Ощущение тепла его губ, прикосновения к его бороде пронзили ее насквозь; опомнившись, Арнэйд хотела отнять руку – да и что она себе позволяет, он же все-таки конунг! – но Эйрик накрыл ее ладонь своей, прижал еще крепче и обхватил губами ее палец. Арнэйд резко втянула воздух, сердце чуть не выскочило от прилива мощного, непривычного для нее, проникающего в каждую жилку горячего волнения. Эйрик перебирал губами ее пальцы, касался их горячим языком, и Арнэйд едва не застонала, не понимая, что он делает и что такое с ней происходит. В этом было нечто звериное и одновременно нечто божественное; Эйрик будто хотел ее съесть, и это наполняло ее невольным предчувствием чего-то восхитительного.
Потом он отнял ее руку от своего рта, прижал ее ладонь к своей груди и притянул Арнэйд к себе. Она почти упала на него, и снова ее охватил ужас, как на краю пропасти. Она старалась не смотреть туда, где находилось средоточие его звериной мощи, но не могла не ощущать, как эта мощь себя являет. Ее пронзил совершенно первобытный ужас, будто ею, хрупкой смертной женщиной, норовил овладеть бог.
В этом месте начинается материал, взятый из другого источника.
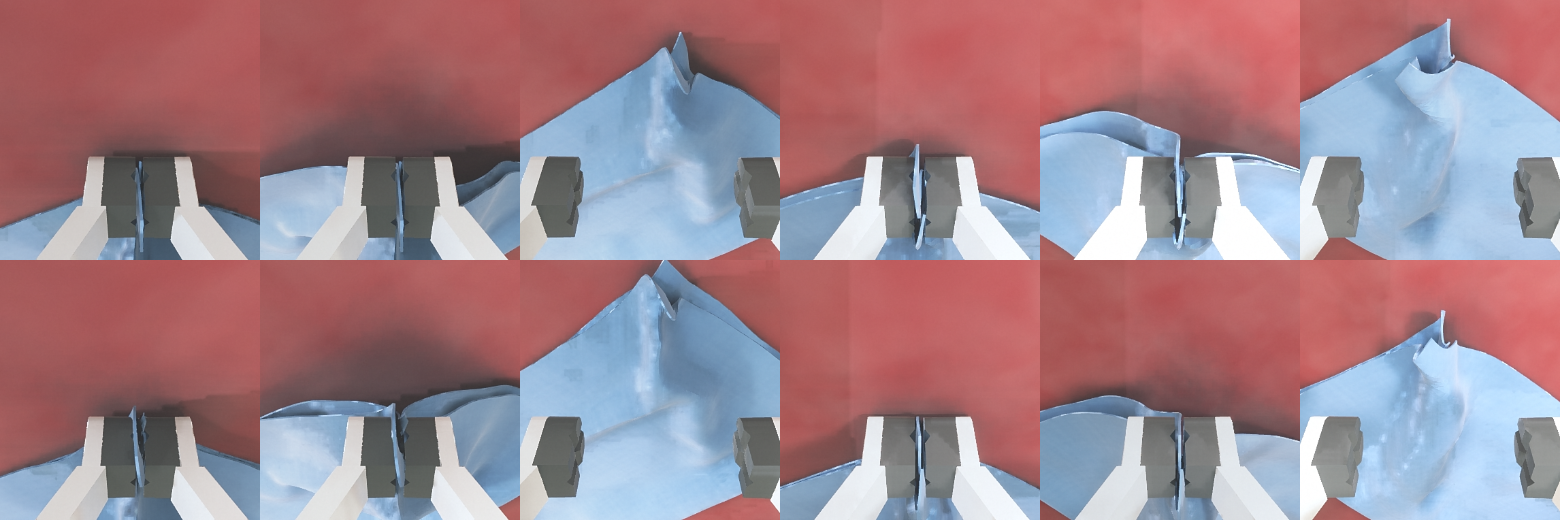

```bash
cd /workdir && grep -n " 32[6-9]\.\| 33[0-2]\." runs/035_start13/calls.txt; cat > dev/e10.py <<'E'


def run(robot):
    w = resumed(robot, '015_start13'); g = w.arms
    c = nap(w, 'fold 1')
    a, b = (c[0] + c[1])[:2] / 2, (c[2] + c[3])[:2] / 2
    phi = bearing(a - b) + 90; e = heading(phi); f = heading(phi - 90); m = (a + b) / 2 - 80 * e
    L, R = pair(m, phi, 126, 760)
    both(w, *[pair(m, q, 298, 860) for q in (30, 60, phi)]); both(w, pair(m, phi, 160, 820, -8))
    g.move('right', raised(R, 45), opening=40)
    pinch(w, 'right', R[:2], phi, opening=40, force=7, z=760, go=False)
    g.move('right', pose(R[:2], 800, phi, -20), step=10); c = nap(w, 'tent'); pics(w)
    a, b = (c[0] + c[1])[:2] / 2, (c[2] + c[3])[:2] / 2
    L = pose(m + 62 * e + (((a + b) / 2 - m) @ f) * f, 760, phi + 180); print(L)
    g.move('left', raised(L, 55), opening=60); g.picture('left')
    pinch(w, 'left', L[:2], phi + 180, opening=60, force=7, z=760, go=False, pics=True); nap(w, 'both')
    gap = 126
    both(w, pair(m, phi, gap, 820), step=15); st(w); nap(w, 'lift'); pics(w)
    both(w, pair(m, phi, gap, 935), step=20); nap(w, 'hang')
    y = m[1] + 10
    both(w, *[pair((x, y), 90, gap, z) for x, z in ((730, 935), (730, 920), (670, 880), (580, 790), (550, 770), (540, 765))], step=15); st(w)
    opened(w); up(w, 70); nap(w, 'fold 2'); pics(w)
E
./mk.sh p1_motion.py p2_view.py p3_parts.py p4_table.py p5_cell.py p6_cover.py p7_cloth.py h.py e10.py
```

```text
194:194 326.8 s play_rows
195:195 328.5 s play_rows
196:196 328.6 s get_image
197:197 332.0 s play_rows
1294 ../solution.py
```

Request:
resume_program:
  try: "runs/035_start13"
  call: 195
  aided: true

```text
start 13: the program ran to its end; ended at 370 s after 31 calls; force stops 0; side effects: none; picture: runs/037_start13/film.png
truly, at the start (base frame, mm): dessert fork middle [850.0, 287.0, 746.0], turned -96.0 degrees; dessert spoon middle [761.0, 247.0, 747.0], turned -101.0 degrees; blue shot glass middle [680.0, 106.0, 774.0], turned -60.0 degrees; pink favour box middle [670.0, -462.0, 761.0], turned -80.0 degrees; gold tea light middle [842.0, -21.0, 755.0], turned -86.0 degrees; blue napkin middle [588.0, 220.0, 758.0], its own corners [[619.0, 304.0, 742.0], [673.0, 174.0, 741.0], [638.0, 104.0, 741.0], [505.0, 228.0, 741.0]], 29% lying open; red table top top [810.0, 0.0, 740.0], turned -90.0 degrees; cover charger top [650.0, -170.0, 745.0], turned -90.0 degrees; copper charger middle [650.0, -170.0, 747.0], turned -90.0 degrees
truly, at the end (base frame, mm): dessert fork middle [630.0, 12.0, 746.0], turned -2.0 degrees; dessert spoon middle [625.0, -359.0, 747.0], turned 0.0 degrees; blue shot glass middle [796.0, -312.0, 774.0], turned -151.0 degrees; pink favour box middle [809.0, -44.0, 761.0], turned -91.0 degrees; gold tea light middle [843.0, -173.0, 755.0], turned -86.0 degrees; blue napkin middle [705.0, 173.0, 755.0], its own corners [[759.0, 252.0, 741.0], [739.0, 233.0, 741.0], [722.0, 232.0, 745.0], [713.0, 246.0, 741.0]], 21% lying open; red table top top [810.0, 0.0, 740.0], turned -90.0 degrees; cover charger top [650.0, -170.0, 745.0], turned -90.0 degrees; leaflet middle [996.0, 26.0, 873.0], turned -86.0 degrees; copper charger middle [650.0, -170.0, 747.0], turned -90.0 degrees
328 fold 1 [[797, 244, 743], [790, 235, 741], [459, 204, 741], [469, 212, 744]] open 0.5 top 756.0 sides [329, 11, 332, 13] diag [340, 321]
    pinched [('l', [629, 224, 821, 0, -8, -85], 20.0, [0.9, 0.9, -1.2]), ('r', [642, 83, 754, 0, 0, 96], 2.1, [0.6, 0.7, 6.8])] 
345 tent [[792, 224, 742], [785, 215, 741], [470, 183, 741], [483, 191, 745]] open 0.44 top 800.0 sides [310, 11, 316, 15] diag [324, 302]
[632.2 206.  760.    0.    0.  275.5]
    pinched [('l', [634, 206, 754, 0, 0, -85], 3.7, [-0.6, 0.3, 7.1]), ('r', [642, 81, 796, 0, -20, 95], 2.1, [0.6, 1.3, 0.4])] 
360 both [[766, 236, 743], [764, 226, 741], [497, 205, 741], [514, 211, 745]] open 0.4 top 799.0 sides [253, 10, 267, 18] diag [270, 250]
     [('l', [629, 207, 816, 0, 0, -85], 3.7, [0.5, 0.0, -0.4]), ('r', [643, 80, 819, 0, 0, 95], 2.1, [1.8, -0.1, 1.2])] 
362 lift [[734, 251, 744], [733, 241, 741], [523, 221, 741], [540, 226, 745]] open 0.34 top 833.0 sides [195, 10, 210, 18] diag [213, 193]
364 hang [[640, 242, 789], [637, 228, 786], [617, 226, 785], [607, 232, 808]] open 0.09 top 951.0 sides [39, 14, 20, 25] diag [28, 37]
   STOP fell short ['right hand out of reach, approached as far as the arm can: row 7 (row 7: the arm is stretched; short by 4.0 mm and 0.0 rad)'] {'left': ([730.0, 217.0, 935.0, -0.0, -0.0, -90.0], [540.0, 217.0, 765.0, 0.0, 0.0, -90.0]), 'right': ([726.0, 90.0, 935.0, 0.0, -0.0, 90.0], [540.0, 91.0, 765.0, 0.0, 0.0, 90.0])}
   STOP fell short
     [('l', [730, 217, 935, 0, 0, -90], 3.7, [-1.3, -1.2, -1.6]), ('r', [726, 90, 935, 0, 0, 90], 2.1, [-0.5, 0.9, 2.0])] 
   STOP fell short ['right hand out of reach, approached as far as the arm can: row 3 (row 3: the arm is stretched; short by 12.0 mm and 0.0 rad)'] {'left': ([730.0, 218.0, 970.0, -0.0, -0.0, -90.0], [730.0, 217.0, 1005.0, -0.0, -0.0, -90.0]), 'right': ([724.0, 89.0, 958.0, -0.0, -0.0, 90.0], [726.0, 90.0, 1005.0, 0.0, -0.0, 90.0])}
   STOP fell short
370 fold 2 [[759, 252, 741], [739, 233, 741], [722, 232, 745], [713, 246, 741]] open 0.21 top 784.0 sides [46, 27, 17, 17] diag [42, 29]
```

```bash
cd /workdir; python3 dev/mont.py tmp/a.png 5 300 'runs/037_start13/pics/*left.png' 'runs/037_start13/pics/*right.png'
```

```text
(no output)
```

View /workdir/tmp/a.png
– Нет, Эйрик, опомнись, не надо! – Она уперлась обеими руками в его грудь и забилась, пытаясь сползти с него на тюфяк, отодвинуться от его «медведя», который прижимался к ее бедру, в то время как рука Эйрика нашаривала край ее подола, чтобы под него проникнуть. – Не обходись со мной, как с рабыней, это опозорит нас обоих… – отчаянно бормотала она, задыхаясь. – Мои родичи… они будут оскорблены… если ты меня обесчестишь… Отпусти меня, прошу тебя… дай мне уйти… Мой муж умер только вчера… Ты не должен так со мной обходиться… Прошу тебя, не надо, не трогай меня…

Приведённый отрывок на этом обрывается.